Tandem catalysis in electrocatalytic nitrate reduction: Unlocking efficiency and mechanism

Abstract The electrochemical nitrate reduction reaction (NO 3 RR) holds promise for ecofriendly nitrate removal. However, the challenge of achieving high selectivity and efficiency in electrocatalyst systems still significantly hampers the mechanism understanding and the large‐scale application. Tandem catalysts, comprising multiple catalytic components working synergistically, offer promising potential for improving the efficiency and selectivity of the NO 3 RR. This review highlights recent progress in designing tandem catalysts for electrochemical NO 3 RR, including the noble metal‐related system, transition metal electrocatalysts, and pulsed electrocatalysis strategies.
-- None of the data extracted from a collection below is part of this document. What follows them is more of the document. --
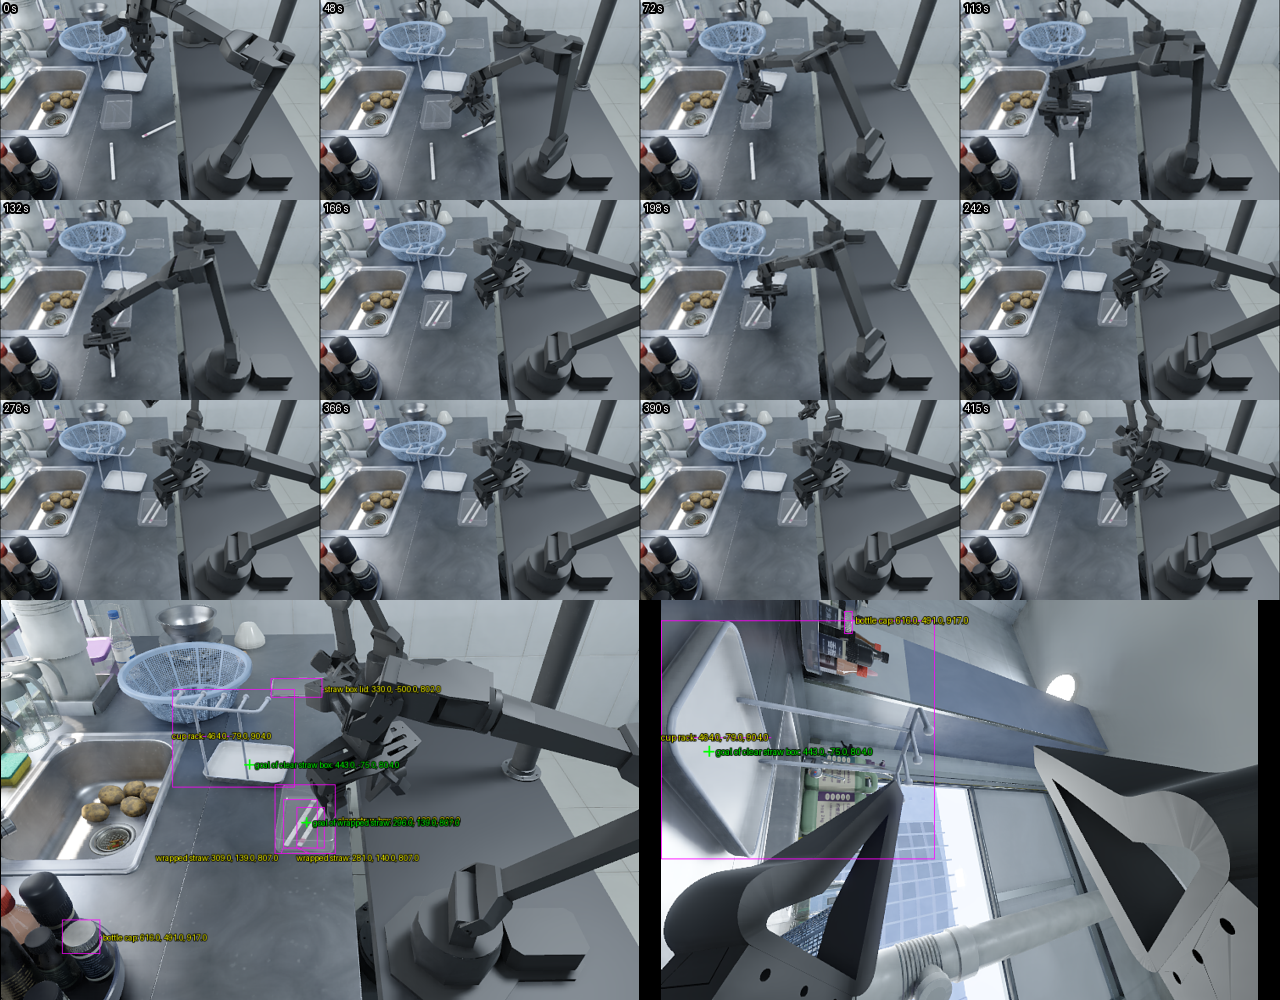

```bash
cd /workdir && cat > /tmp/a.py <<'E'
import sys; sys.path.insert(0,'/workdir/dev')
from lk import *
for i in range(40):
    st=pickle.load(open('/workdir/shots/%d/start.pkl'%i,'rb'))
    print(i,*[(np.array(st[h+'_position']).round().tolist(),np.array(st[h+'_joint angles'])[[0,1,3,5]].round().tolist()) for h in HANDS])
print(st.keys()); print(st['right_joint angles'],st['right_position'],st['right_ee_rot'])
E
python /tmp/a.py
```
Specifically, the optimization of active sites, interface engineering, synergistic effects between catalyst components, various in situ technologies, and theory simulations are discussed in detail. Challenges and opportunities in the development of tandem catalysts for scaling up electrochemical NO 3 RR are further discussed, such as stability, durability, and reaction mechanisms. By outlining possible solutions for future tandem catalyst design, this review aims to open avenues for efficient nitrate reduction and comprehensive insights into the mechanisms for energy sustainability and environmental safety.